Al cabo de unos minutos una idea pasó por su cabeza. Sacó el móvil de su bolsillo y buscó el nombre de Lucy, decidida a contratar sus servicios para realizar otro trabajito especial.

—Soy yo, querida —dijo en un tono cordial—. ¿Estás ocupada? ¿De veras? Genial. Quisiera pedirte un favor. Un gran favor. Y te aseguro que te pagaré muy bien. ¿Puedo verte ahora? Sí, ya sé que te acabo de ver, pero se me ha ocurrido algo que creo que nos va a divertir mucho más… ¿En la sala cinco? De acuerdo. Voy para allá y te explico.

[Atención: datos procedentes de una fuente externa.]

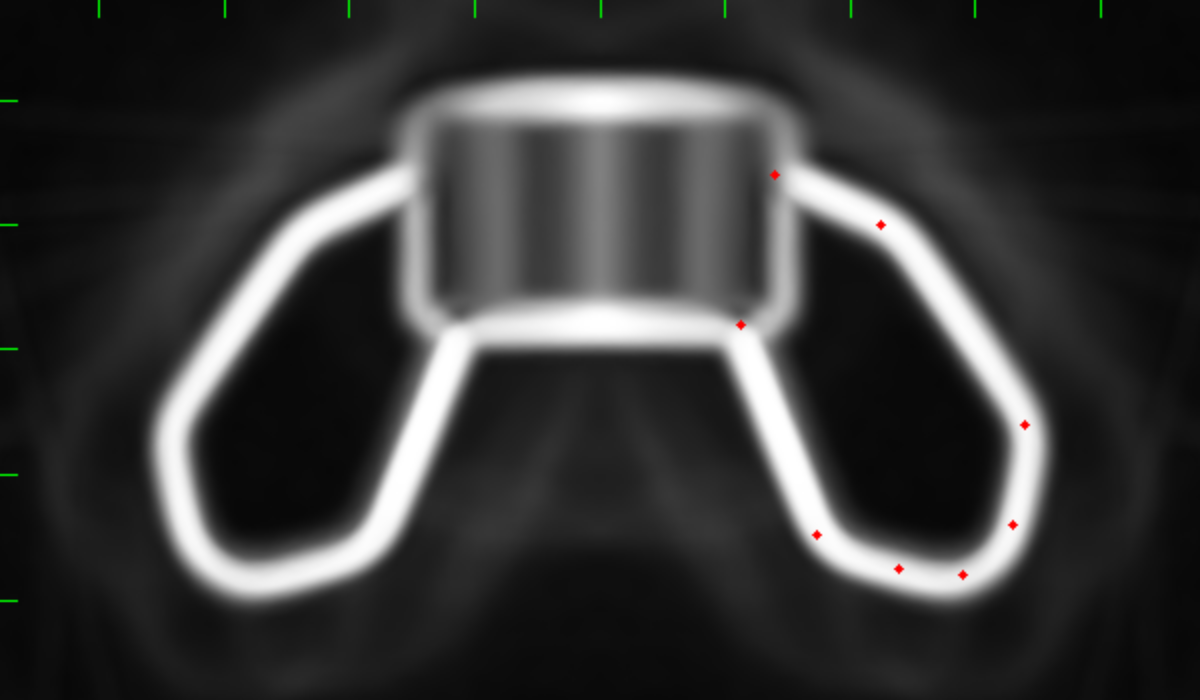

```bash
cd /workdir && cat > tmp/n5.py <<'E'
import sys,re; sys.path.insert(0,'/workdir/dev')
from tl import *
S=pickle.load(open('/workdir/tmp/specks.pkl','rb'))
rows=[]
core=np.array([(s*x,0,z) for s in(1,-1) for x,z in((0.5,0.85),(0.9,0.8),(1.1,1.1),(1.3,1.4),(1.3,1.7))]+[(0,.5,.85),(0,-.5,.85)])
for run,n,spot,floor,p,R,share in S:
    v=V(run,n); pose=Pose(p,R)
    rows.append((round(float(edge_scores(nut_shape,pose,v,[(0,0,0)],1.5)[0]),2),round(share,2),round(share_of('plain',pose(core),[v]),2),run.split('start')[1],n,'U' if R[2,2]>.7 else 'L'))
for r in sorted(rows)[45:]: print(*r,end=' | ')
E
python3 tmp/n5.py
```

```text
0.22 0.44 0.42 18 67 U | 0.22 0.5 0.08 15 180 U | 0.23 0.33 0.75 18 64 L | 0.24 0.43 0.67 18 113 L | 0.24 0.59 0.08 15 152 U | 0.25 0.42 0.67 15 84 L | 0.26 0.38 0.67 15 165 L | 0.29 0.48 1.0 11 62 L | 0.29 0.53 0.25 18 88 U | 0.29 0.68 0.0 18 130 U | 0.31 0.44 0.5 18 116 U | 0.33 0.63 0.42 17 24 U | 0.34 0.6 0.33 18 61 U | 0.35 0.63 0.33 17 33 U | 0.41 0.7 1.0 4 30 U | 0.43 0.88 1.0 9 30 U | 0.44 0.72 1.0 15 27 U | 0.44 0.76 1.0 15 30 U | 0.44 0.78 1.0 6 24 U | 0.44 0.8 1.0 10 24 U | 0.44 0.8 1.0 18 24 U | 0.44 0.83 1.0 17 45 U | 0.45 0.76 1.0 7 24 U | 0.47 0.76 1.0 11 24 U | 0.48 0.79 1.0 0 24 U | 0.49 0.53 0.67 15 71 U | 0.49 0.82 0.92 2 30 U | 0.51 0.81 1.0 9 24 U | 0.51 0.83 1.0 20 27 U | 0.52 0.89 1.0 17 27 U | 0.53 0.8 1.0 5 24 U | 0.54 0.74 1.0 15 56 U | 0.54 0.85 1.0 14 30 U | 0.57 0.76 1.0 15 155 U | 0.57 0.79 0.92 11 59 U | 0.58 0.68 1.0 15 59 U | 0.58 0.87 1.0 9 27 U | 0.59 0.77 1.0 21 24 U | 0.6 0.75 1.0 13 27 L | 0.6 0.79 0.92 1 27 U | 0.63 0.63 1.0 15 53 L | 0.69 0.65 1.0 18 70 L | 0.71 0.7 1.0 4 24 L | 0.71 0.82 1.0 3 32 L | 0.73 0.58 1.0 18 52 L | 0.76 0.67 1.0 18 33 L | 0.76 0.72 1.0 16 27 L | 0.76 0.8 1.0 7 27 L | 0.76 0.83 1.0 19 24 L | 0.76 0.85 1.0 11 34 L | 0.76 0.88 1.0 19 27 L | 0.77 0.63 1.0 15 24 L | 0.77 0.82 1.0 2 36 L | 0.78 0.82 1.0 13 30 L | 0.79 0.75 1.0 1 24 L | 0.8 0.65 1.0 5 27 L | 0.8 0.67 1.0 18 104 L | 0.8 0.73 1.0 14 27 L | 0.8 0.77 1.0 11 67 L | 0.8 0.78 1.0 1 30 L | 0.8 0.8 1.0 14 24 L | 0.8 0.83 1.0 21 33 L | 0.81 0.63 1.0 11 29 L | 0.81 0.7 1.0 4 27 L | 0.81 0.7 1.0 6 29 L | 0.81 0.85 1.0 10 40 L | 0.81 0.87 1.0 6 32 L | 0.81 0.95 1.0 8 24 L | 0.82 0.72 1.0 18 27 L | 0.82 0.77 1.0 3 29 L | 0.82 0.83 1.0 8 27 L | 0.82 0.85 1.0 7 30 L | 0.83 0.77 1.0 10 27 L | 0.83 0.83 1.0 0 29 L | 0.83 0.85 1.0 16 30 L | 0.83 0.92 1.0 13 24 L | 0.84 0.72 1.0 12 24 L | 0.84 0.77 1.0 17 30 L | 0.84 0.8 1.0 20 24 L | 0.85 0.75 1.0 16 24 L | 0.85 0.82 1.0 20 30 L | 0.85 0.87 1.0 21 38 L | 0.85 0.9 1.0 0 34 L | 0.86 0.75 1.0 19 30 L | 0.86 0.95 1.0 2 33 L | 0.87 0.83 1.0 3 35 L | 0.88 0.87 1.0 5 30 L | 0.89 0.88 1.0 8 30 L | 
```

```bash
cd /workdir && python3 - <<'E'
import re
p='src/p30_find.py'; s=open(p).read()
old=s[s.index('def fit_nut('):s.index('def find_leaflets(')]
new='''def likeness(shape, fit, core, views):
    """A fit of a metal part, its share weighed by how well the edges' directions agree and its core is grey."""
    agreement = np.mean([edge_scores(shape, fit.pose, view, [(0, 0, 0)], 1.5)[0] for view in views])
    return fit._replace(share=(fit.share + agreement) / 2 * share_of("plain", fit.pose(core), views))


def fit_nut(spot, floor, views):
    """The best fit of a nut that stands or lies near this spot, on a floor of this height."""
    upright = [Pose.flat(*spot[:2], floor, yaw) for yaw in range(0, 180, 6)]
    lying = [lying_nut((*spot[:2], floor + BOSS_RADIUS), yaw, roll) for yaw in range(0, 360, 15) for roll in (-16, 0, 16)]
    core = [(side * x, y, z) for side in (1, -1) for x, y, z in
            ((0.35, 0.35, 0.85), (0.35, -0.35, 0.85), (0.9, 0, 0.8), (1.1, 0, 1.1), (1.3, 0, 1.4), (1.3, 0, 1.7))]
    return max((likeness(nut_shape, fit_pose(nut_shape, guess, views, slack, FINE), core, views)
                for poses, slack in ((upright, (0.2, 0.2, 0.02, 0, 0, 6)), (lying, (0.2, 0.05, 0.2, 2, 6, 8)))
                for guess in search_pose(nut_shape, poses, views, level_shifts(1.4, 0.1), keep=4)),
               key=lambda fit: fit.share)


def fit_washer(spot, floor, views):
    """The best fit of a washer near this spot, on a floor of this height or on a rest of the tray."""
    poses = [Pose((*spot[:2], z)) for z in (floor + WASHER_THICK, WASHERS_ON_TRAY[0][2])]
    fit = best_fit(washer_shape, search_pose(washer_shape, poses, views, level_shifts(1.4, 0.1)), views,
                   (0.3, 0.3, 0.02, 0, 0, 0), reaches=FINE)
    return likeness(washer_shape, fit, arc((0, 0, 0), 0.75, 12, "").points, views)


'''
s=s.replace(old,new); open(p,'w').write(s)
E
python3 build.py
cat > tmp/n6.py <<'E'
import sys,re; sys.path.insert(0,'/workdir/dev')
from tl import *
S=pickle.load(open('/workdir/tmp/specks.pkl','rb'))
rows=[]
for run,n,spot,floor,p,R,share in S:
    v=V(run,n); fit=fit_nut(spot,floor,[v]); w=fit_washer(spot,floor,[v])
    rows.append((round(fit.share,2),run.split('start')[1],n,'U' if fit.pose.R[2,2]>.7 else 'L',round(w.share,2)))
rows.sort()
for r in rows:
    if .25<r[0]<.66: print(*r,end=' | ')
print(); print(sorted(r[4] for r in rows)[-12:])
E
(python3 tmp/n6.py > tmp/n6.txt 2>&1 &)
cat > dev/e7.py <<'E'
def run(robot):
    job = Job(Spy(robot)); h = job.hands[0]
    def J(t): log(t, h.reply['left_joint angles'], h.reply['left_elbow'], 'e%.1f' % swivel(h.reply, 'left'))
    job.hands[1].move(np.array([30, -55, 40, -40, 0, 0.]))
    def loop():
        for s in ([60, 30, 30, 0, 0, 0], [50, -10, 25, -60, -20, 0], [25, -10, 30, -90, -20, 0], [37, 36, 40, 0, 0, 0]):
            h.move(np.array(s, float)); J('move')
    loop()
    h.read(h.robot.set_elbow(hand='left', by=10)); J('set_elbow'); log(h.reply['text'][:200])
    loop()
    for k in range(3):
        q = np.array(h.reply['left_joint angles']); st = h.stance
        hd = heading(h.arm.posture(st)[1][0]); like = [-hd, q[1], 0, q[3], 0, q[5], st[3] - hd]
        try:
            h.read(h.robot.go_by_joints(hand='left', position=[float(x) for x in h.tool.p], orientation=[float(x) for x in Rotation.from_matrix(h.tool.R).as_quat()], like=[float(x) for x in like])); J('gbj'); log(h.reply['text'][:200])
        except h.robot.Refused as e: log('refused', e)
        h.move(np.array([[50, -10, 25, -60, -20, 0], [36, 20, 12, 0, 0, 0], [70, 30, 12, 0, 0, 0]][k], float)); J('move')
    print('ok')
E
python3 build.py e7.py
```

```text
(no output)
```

Katy volvió a entrar en el centro social para mayores y preguntó por la sala en la que se encontraba Sigfrido del Río y Villescas. Al principio la recepcionista se mostró un poco reacia a dar ese tipo de información confidencial, pero teniendo en cuenta que la clienta era la mujer de la persona por la que preguntaba, que ambos eran a su vez clientes habituales del centro y que, al parecer, pretendía darle una sorpresa para satisfacer alguna extraña perversión sexual de pareja, optó por decirle dónde se encontraba. Por lo visto, Sigfrido acababa de llegar y estaba esperando el servicio contratado en la sala dos.

—¿Puede pedirle a la chica que tiene asignada que le ate a la cama y abandone la habitación durante un par de minutos? —preguntó Katy a la recepcionista.

—Veré qué puedo hacer —dijo esta antes de hacer una llamada.

Segundos después Katy entraba por la puerta secreta de la capilla y se dirigía con paso decidido hasta la sala en la que estaba Lucy. Si para Sigfrido todo eso del aborto libre siempre había sido cosa de feministas aburridas o de mujeres obsesionadas con defender la vida de un feto cualquiera, desde aquel día trataría de demostrarle que debía tomarse ese asunto como algo prioritario. Aún recordaba la conversación mantenida con Sigfrido semanas atrás mientras desayunaban.